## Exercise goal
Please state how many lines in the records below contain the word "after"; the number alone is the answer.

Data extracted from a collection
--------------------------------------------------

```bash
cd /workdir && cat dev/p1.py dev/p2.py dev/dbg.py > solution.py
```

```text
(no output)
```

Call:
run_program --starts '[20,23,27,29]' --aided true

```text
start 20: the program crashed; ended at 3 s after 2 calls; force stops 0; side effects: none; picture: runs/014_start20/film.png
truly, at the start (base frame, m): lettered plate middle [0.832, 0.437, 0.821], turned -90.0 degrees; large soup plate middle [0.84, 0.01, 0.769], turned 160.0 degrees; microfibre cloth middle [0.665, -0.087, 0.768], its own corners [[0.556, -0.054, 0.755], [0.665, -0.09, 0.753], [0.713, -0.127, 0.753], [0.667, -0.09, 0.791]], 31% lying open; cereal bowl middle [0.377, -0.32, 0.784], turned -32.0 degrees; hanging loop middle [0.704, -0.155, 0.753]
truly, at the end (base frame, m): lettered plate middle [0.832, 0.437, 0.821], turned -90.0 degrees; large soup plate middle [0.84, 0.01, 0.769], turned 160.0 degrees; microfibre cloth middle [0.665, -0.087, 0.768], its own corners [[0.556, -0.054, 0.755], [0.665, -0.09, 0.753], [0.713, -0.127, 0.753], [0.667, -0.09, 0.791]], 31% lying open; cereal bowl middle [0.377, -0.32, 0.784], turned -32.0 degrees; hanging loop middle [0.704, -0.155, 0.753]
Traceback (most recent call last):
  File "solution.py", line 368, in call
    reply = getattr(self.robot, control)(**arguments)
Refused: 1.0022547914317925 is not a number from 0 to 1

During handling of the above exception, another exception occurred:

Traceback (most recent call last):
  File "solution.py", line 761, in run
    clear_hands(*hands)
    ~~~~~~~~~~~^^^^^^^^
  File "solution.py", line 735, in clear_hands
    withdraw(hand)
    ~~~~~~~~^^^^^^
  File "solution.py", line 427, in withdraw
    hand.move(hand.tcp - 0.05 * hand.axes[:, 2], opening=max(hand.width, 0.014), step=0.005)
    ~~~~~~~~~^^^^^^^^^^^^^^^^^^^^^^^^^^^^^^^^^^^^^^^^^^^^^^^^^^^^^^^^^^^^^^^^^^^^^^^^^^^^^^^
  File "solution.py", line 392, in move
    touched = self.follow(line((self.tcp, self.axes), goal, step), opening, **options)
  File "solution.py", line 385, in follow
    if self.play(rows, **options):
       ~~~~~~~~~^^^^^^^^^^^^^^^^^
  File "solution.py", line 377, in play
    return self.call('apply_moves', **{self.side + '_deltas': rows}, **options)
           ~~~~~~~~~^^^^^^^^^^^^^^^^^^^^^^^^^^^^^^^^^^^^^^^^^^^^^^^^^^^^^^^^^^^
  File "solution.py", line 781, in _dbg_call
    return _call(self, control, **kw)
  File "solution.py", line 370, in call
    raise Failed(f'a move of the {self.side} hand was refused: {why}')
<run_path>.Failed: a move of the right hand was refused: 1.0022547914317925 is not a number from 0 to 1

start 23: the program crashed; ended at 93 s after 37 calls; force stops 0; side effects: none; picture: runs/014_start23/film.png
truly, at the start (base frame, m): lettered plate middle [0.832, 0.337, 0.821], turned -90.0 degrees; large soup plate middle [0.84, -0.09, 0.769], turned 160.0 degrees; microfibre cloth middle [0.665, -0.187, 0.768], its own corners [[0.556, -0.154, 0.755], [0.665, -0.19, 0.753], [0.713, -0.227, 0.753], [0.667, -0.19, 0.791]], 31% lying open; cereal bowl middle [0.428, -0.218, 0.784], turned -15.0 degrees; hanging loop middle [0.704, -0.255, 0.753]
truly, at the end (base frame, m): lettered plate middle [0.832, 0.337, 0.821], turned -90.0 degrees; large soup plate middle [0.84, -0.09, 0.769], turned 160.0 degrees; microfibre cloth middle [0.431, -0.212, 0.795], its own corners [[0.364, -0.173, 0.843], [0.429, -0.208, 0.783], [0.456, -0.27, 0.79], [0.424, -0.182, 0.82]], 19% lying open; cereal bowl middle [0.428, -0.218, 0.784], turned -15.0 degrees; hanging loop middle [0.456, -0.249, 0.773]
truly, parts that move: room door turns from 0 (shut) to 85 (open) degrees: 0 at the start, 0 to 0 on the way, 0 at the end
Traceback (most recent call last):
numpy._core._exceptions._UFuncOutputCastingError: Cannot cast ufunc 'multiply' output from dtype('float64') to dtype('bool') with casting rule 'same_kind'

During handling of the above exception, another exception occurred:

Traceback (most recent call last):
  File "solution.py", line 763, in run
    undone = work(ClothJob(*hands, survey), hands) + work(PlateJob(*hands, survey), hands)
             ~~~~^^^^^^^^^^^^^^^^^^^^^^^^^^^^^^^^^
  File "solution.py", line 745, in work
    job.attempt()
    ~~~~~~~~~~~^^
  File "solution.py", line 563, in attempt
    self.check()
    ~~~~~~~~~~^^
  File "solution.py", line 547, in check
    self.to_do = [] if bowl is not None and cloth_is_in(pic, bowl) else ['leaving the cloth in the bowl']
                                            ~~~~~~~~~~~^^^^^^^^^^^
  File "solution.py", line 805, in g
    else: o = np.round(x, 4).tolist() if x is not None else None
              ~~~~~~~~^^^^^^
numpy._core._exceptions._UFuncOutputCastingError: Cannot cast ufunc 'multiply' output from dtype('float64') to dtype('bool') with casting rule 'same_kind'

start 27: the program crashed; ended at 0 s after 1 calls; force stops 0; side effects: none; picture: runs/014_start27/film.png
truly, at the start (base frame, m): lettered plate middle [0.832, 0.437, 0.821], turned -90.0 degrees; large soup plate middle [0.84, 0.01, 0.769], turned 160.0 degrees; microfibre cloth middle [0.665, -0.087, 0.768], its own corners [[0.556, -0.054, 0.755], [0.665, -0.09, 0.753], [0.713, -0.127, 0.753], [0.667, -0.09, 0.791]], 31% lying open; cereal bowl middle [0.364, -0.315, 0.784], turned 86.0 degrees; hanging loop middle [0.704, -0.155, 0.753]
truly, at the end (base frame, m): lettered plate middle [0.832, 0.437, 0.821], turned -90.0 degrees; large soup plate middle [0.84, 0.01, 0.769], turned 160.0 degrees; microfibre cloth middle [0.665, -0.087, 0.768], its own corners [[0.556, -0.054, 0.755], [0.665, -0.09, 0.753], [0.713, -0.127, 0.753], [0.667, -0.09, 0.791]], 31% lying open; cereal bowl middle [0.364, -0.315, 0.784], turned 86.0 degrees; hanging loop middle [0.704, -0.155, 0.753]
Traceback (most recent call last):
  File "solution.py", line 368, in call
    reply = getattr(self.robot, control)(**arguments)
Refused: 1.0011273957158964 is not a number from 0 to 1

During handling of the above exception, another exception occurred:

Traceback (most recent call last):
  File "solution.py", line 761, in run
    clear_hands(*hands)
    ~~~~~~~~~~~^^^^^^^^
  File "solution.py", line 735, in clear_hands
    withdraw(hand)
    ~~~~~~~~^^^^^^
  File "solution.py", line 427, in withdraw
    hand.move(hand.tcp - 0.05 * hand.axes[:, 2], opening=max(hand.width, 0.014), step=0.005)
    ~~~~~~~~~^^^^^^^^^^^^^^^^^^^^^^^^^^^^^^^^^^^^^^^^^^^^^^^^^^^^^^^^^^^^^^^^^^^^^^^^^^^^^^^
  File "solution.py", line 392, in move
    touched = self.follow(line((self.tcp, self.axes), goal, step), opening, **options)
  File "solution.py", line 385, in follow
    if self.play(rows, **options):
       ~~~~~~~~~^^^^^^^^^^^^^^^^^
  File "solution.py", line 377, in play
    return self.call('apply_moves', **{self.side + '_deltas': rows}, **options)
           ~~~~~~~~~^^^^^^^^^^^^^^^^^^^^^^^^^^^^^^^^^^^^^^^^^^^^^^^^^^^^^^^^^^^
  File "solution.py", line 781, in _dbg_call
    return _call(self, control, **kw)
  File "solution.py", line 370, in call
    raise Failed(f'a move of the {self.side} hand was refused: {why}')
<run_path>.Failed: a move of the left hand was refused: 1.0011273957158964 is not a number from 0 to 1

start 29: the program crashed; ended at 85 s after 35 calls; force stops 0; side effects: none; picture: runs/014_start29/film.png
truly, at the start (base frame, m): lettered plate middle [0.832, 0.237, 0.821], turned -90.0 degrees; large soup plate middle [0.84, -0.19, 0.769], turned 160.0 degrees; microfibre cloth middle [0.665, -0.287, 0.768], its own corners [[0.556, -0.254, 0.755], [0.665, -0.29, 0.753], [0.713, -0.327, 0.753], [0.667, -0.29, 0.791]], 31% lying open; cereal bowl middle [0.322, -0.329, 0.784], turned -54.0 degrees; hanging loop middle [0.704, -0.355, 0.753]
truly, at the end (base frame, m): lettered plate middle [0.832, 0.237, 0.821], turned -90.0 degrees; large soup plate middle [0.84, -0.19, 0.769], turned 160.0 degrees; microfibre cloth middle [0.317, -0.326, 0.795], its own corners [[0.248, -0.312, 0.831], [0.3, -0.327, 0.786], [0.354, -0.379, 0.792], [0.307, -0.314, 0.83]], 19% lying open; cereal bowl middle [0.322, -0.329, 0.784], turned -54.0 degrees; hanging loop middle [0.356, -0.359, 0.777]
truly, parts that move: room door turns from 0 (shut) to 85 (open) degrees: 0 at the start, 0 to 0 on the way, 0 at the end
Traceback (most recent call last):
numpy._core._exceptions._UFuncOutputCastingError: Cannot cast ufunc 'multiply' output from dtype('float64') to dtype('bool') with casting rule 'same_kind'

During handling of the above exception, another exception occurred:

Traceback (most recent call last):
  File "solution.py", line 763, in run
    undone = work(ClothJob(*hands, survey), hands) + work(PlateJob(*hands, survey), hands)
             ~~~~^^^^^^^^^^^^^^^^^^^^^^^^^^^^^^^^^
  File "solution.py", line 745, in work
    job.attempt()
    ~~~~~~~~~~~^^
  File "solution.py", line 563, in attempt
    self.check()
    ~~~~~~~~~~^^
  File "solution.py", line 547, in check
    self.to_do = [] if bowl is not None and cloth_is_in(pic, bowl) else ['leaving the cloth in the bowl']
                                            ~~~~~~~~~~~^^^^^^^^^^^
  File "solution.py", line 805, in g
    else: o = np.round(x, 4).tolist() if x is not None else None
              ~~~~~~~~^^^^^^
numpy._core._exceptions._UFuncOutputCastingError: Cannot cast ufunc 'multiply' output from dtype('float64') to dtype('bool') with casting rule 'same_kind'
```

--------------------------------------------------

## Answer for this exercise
4